Em entrevista concedida à revista Consultor Jurídico, Flávio Caetano contou alguns de seus planos: a aprovação de linhas de financiamento, via BNDES, para investimentos nos órgãos que compõem o sistema de Justiça e a possibilidade de se estabelecer parcerias público-privadas no Judiciário. “Temos de ser criativos”, afirmou.

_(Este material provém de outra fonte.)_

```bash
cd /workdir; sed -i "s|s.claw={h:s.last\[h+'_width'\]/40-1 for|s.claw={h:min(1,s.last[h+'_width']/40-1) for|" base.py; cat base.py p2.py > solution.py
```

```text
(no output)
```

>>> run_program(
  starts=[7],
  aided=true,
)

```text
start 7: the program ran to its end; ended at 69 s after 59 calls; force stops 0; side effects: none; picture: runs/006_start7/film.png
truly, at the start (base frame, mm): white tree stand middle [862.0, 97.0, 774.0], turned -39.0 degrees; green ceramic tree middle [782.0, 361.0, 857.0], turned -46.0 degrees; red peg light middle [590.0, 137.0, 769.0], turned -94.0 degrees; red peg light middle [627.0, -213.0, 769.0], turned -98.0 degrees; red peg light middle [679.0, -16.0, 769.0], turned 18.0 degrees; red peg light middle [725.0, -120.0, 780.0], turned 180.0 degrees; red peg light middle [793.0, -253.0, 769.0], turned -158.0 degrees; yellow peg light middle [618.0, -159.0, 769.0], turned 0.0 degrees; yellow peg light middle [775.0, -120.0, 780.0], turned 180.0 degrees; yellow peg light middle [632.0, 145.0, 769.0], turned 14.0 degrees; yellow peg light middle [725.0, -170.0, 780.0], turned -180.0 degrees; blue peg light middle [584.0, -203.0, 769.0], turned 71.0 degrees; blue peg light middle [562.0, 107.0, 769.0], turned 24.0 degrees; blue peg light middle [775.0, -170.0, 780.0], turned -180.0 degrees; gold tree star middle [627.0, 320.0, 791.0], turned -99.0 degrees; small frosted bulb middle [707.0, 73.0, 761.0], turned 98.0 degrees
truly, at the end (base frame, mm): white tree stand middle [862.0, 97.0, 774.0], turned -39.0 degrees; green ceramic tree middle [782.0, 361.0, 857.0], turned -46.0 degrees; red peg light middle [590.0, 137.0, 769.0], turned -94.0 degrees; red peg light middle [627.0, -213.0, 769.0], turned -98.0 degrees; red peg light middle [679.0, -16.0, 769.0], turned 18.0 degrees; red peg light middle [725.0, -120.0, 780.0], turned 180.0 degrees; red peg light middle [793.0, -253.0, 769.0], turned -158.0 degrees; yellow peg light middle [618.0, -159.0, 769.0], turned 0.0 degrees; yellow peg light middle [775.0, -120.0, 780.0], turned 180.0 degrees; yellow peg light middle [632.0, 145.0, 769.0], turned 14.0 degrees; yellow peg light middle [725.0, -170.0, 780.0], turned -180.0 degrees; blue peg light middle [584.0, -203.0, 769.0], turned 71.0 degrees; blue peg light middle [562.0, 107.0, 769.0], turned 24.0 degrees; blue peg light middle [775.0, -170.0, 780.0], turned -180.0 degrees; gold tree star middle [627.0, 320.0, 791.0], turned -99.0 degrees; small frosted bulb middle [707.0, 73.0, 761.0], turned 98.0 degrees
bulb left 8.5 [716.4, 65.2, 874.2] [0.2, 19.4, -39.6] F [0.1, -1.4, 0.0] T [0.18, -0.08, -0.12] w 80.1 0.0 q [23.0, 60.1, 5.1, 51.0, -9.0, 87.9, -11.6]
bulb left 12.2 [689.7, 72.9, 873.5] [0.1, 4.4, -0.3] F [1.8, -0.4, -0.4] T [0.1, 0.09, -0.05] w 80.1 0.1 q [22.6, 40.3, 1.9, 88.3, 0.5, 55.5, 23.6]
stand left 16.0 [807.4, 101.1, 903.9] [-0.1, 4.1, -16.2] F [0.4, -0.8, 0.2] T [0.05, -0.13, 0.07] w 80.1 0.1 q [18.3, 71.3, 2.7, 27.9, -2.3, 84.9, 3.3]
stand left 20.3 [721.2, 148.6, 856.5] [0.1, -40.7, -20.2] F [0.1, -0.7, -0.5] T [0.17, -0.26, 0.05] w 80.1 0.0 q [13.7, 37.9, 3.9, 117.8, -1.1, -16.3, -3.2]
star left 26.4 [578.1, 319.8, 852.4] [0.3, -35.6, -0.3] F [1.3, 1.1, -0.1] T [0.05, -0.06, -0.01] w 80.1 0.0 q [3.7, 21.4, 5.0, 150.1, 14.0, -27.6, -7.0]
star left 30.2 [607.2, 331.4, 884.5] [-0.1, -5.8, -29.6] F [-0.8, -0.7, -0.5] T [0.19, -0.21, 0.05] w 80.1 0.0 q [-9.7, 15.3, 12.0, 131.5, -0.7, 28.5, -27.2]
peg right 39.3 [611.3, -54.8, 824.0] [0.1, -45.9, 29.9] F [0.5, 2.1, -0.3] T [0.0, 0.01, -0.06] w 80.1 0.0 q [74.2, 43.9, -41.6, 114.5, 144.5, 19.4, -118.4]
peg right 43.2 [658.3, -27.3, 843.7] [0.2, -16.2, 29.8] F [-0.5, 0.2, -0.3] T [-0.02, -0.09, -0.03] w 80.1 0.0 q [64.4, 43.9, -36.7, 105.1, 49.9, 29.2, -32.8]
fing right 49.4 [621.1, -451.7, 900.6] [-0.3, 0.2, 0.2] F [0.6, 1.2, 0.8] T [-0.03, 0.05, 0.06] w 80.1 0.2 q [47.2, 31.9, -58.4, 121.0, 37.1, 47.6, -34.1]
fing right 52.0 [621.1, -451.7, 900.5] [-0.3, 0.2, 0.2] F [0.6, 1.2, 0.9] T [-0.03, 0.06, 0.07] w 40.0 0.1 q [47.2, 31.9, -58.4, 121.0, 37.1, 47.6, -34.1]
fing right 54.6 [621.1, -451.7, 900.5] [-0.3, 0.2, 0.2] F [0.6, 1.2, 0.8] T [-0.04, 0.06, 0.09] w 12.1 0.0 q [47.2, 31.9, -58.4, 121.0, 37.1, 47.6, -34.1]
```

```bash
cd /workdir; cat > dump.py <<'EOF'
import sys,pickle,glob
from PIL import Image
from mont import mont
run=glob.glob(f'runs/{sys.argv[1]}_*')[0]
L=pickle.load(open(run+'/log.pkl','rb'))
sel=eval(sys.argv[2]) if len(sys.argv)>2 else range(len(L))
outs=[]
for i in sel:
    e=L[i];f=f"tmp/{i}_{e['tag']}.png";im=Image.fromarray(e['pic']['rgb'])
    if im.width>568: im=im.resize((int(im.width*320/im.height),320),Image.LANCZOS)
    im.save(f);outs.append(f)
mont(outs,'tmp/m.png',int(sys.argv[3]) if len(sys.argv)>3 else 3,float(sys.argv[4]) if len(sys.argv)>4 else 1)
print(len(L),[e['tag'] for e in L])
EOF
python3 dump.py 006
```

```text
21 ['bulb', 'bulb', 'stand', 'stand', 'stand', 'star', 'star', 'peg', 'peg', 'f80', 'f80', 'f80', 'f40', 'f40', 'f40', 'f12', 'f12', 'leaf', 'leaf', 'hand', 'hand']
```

A criação de uma rede de advocacia popular e a fixação de câmaras administrativas de solução de conflitos em torno de serviços regulados, como energia elétrica e telefonia, dentro das agências reguladoras, são duas das possibilidades de aperfeiçoamento do sistema de Justiça lançadas pelo secretário. A ideia é estudar as possibilidades e, a partir dos resultados dos estudos, conversar com as instituições que possam auxiliar na implantação das soluções. “Não se faz política pública sem diálogo”.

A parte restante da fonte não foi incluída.